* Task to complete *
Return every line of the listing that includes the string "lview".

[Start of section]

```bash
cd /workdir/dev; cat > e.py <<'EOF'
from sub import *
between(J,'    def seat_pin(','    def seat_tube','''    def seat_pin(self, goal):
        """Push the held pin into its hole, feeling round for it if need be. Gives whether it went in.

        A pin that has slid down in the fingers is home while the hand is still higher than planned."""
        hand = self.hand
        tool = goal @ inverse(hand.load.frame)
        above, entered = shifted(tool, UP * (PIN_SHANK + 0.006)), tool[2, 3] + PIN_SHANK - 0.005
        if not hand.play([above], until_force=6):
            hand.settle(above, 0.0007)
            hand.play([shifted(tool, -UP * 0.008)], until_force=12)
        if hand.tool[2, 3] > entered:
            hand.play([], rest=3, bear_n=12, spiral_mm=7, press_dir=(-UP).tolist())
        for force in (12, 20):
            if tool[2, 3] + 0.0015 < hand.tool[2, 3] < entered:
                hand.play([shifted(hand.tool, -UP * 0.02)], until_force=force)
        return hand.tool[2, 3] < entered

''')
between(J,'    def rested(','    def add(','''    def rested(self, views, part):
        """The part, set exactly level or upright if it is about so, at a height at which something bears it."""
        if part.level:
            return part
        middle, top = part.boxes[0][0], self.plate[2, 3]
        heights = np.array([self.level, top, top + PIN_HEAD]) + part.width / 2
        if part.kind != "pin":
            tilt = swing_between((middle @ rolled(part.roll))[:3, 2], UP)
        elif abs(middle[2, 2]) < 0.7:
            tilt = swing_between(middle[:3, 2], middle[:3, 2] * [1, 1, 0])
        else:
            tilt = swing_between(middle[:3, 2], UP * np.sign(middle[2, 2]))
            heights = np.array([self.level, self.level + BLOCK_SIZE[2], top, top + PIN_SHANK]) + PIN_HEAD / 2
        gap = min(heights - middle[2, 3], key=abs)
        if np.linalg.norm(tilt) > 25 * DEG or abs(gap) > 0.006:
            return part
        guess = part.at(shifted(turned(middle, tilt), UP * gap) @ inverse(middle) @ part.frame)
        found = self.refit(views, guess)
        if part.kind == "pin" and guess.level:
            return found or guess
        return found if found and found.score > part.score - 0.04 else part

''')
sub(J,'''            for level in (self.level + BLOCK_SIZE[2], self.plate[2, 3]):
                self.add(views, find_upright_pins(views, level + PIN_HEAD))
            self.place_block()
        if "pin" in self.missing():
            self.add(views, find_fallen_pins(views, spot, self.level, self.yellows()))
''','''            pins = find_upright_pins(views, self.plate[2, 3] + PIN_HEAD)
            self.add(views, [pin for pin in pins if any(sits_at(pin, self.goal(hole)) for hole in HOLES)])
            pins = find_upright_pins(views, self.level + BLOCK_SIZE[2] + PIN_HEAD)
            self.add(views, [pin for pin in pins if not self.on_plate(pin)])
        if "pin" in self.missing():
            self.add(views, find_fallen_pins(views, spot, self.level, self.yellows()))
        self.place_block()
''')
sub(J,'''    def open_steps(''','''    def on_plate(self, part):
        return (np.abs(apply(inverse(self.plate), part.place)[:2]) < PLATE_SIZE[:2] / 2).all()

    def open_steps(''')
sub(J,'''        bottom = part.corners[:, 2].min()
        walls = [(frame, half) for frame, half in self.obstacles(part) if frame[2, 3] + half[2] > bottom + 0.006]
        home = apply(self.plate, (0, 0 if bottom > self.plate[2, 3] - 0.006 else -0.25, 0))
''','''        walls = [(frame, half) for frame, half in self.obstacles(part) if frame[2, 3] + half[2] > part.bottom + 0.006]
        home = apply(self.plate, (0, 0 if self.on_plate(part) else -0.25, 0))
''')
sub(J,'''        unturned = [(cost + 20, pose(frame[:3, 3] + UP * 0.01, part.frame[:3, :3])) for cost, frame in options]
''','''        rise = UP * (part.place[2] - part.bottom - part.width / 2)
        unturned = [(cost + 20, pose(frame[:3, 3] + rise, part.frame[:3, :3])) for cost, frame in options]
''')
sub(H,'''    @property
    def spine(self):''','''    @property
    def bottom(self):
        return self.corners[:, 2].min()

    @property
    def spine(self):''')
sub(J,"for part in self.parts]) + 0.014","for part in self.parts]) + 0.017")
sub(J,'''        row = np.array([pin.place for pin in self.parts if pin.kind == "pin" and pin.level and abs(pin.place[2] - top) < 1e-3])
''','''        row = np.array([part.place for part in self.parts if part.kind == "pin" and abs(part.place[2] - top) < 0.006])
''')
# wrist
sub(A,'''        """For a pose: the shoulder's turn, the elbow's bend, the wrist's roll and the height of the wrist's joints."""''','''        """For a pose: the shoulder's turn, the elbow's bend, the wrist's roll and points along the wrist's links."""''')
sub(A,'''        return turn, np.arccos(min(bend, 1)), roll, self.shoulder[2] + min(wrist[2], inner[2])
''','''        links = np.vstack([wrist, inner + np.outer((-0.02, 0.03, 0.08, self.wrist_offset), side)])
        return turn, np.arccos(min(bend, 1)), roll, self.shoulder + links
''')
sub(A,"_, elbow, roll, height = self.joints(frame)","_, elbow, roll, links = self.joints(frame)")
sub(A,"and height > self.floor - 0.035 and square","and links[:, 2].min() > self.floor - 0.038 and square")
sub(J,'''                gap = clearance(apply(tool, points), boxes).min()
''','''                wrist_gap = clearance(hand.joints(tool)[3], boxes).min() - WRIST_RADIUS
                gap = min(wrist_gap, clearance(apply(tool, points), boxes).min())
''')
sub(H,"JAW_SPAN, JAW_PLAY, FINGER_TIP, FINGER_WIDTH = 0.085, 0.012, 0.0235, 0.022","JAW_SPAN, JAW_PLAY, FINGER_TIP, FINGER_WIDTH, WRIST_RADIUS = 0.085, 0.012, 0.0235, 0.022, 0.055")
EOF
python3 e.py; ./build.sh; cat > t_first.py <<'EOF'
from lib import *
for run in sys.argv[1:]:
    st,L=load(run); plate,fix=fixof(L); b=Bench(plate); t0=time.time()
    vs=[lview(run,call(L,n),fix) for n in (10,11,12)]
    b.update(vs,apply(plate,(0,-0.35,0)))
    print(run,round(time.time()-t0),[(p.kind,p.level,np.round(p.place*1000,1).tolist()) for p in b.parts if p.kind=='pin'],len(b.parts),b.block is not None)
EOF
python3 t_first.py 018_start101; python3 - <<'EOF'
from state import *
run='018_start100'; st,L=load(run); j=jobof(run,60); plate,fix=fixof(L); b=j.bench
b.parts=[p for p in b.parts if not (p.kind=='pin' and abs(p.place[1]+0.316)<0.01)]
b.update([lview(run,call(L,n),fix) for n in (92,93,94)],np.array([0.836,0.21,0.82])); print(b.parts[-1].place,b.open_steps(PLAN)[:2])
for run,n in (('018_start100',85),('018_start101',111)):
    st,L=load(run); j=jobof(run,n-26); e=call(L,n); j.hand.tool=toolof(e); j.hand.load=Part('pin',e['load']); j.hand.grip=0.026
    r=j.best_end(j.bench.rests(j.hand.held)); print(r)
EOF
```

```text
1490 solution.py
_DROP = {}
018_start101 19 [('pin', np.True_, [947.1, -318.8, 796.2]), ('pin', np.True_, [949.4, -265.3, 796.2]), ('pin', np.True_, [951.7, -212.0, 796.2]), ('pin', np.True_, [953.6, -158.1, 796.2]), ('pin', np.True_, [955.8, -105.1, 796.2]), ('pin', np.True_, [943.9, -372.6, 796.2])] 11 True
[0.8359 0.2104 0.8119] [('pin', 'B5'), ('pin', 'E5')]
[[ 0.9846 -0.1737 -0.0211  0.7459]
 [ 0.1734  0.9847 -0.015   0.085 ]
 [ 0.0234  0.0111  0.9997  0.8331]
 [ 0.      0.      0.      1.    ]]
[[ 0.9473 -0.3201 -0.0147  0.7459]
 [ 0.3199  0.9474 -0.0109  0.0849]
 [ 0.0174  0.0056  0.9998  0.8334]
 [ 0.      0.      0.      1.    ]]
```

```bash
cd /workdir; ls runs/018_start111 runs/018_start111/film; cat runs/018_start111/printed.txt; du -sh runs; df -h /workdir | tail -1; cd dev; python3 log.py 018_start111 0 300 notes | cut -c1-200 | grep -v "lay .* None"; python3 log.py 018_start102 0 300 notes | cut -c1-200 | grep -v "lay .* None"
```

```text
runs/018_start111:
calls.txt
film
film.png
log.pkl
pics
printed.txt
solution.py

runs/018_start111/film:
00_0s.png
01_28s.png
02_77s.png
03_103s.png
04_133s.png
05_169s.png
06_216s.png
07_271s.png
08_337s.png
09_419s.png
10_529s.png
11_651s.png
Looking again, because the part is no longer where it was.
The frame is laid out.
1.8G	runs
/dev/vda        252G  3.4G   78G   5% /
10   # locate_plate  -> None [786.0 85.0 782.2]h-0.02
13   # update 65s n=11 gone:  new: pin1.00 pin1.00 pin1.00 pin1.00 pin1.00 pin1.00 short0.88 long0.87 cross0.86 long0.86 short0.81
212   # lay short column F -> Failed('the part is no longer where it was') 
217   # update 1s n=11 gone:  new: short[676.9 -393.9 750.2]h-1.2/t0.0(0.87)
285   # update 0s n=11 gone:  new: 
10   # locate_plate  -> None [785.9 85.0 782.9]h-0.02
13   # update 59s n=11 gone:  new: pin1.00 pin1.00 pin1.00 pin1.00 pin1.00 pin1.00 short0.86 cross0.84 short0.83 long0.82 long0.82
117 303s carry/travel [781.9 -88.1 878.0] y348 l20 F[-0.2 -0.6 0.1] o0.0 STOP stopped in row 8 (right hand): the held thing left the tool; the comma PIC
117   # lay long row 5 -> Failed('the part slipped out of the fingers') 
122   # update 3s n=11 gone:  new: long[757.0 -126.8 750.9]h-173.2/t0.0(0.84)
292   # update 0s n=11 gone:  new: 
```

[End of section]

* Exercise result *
    vs=[lview(run,call(L,n),fix) for n in (10,11,12)]
b.update([lview(run,call(L,n),fix) for n in (92,93,94)],np.array([0.836,0.21,0.82])); print(b.parts[-1].place,b.open_steps(PLAN)[:2])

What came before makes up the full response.